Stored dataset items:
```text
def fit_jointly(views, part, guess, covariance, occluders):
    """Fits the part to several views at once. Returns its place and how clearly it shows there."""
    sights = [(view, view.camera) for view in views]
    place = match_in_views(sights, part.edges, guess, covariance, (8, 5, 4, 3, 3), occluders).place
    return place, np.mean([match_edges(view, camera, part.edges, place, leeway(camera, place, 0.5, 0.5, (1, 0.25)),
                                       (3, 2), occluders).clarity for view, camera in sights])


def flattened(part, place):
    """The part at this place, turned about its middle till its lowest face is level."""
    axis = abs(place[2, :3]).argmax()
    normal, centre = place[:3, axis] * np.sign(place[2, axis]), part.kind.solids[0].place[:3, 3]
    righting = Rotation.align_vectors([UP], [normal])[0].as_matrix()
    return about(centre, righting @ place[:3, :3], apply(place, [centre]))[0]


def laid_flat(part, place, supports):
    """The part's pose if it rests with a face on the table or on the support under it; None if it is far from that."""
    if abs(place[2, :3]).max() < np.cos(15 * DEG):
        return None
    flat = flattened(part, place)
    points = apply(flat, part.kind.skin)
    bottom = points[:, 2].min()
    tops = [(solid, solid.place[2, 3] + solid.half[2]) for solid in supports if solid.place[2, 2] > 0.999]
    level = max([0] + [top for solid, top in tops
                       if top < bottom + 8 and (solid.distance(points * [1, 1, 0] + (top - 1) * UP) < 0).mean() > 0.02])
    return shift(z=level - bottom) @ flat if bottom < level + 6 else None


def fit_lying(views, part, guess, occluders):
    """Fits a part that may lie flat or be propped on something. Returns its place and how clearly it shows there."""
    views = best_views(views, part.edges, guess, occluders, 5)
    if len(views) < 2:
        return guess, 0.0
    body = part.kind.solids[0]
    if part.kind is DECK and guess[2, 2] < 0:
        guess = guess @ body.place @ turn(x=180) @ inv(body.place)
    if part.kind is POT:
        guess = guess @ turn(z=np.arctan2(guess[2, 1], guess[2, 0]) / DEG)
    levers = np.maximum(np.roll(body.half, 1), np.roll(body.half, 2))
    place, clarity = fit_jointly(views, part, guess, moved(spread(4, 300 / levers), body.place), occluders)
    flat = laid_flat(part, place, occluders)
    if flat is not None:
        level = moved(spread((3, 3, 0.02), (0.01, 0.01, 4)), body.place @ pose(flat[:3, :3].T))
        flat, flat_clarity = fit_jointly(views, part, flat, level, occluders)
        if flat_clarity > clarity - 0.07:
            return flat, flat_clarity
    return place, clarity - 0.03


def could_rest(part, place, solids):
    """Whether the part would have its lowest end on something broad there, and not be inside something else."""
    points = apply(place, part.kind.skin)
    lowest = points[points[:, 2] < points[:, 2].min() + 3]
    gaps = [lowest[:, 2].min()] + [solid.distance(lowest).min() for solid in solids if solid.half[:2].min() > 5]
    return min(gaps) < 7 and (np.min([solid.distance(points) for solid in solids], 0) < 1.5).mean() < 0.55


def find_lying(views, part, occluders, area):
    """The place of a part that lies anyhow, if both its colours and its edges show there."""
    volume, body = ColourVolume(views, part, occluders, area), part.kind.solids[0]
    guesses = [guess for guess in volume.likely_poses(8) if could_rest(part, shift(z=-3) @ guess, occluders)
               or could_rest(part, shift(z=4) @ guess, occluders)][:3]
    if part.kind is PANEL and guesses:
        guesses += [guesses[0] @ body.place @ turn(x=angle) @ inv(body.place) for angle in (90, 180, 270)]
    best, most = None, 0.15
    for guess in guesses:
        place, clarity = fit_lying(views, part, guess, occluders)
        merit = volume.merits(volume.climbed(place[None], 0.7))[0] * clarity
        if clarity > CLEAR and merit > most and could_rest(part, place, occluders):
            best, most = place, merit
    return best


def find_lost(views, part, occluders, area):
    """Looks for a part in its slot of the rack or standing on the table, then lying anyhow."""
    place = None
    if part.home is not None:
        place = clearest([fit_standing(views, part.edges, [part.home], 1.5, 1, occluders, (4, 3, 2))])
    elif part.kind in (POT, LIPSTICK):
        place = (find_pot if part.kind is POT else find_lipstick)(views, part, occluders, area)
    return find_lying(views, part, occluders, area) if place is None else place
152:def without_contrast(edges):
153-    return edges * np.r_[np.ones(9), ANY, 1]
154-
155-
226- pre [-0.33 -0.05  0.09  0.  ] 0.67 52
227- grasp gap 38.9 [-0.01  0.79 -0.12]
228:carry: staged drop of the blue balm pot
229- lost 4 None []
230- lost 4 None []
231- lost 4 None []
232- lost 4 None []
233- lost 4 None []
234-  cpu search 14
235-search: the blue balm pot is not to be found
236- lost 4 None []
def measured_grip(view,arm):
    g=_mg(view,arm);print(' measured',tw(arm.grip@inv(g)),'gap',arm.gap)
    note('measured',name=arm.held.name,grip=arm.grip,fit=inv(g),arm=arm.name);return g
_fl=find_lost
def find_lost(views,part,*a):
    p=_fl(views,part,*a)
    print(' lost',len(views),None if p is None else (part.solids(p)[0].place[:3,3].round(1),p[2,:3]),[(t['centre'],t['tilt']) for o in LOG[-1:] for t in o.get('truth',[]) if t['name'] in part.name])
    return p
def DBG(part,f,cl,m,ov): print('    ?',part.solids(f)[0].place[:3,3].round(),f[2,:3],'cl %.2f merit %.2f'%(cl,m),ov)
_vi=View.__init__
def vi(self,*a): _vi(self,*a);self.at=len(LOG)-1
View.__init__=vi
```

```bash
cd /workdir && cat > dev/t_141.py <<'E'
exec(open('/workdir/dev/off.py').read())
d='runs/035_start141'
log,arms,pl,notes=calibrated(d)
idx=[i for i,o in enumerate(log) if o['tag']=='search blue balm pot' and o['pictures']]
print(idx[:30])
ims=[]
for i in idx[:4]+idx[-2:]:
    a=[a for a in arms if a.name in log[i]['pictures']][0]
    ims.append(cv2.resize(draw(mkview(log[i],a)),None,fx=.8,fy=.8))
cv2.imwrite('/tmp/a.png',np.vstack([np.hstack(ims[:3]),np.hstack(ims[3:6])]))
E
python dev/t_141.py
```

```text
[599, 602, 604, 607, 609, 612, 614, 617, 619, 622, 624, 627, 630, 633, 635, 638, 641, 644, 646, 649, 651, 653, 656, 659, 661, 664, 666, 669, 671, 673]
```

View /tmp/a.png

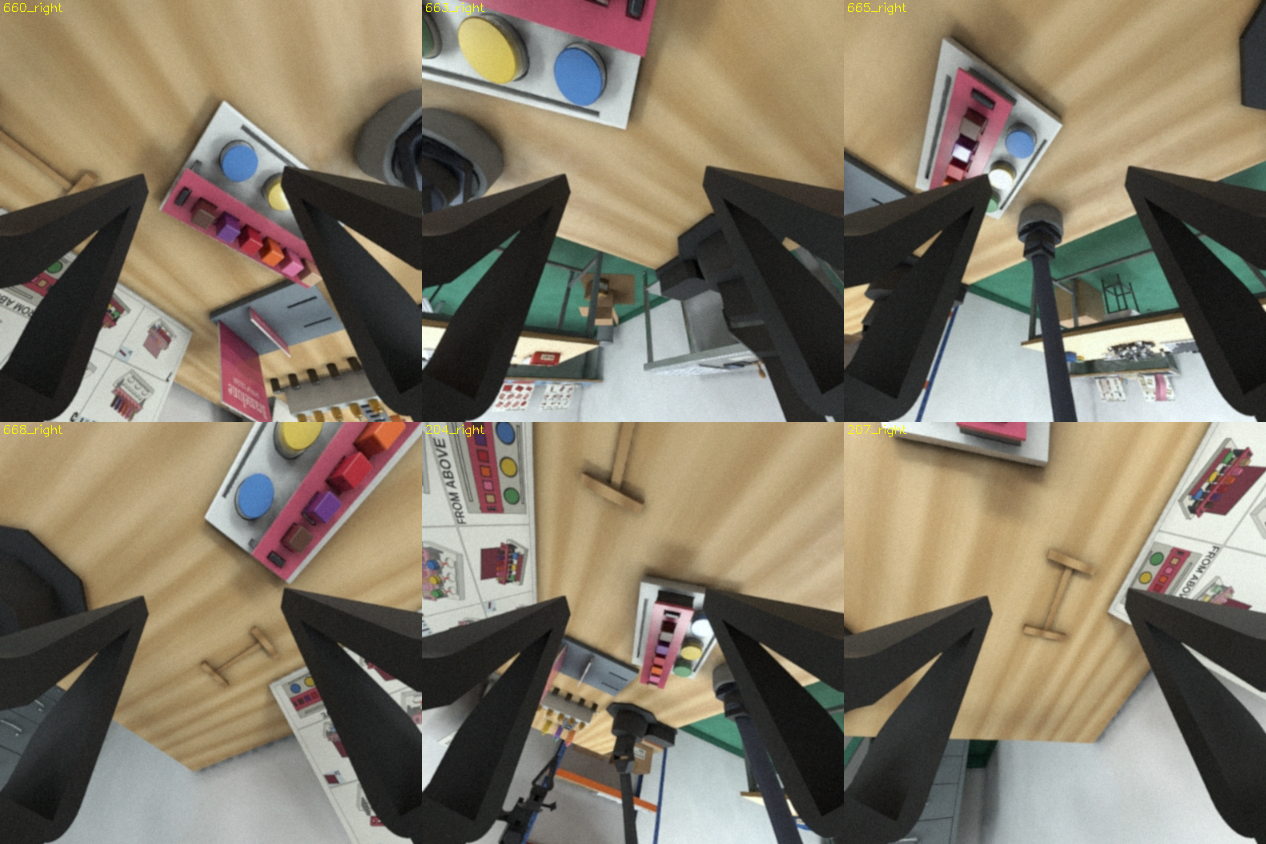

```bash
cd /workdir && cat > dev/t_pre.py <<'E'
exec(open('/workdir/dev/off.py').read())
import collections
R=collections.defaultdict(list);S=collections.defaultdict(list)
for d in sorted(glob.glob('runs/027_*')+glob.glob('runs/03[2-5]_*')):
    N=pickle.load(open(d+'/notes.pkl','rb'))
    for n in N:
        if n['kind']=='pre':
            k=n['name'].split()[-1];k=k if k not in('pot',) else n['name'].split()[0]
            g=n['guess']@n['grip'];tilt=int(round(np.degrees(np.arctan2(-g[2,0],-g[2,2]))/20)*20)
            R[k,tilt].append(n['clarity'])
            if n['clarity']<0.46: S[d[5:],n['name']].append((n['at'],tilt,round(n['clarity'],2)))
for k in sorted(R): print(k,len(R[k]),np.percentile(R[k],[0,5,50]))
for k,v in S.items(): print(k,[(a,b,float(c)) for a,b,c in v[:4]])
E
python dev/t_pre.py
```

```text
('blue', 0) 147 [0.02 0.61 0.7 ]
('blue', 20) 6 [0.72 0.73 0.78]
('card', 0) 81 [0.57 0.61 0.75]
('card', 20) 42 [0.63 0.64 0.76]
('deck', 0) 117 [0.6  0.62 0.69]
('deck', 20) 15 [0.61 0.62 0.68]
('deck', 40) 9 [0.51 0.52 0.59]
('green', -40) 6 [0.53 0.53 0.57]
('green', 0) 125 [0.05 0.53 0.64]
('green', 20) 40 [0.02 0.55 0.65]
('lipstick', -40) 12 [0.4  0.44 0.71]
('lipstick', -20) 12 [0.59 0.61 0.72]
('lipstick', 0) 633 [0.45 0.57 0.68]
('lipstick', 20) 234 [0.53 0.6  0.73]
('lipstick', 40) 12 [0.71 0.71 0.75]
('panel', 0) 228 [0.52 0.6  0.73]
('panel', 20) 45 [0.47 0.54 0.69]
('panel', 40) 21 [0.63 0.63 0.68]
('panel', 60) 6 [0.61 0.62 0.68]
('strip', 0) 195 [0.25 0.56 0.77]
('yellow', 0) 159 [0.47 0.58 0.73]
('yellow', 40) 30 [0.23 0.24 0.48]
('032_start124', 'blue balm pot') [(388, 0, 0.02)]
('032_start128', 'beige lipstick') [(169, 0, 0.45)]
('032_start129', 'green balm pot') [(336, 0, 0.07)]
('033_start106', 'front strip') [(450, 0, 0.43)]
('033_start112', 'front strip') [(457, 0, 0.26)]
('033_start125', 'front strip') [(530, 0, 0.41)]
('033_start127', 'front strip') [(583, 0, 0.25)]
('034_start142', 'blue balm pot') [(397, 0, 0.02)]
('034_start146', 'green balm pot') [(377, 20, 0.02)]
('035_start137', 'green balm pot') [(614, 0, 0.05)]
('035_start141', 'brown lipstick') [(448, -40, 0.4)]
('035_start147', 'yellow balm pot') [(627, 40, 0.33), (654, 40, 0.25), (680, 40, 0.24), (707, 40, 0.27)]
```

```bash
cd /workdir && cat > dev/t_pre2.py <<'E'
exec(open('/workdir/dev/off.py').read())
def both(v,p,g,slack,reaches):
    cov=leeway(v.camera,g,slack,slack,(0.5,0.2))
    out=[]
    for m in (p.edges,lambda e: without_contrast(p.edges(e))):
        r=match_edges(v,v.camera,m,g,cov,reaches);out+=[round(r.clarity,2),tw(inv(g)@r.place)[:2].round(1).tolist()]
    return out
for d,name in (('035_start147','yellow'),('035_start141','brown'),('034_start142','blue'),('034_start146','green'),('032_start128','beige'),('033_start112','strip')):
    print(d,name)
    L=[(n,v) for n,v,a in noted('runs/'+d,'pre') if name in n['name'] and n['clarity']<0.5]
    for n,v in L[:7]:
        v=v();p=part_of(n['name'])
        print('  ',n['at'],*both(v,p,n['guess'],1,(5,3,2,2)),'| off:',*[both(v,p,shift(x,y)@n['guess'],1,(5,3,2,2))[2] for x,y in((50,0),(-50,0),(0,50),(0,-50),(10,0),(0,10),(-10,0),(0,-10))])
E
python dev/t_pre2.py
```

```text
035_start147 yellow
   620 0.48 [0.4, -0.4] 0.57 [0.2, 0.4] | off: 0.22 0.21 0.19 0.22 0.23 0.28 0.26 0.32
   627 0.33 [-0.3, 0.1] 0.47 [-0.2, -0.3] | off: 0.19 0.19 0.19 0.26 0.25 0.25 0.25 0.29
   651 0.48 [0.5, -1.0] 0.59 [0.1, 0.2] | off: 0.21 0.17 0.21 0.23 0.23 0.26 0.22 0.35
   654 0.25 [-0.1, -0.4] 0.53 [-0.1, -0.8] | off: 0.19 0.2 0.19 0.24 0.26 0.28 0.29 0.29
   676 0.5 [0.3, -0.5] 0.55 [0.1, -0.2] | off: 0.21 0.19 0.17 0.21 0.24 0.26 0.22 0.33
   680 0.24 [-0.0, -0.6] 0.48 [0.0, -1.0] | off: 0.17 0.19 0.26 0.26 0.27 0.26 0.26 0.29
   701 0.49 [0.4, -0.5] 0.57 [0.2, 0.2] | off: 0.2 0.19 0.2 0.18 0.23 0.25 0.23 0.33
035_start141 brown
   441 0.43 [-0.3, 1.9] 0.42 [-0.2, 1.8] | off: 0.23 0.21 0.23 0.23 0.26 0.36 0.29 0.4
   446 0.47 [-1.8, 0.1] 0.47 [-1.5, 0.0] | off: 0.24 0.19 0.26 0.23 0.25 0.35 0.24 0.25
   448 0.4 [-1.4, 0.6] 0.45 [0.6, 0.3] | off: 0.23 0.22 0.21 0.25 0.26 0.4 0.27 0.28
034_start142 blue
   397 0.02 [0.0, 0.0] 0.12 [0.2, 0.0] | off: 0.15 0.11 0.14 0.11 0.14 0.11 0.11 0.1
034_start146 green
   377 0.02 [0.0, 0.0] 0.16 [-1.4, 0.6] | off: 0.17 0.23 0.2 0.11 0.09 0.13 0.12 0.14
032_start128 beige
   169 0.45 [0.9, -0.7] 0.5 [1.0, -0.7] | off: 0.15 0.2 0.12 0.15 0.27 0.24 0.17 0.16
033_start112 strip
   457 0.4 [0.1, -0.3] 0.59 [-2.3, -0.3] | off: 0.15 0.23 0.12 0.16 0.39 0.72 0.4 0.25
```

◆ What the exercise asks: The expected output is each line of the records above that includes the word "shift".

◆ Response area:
    return shift(z=level - bottom) @ flat if bottom < level + 6 else None
    guesses = [guess for guess in volume.likely_poses(8) if could_rest(part, shift(z=-3) @ guess, occluders)
               or could_rest(part, shift(z=4) @ guess, occluders)][:3]
        print('  ',n['at'],*both(v,p,n['guess'],1,(5,3,2,2)),'| off:',*[both(v,p,shift(x,y)@n['guess'],1,(5,3,2,2))[2] for x,y in((50,0),(-50,0),(0,50),(0,-50),(10,0),(0,10),(-10,0),(0,-10))])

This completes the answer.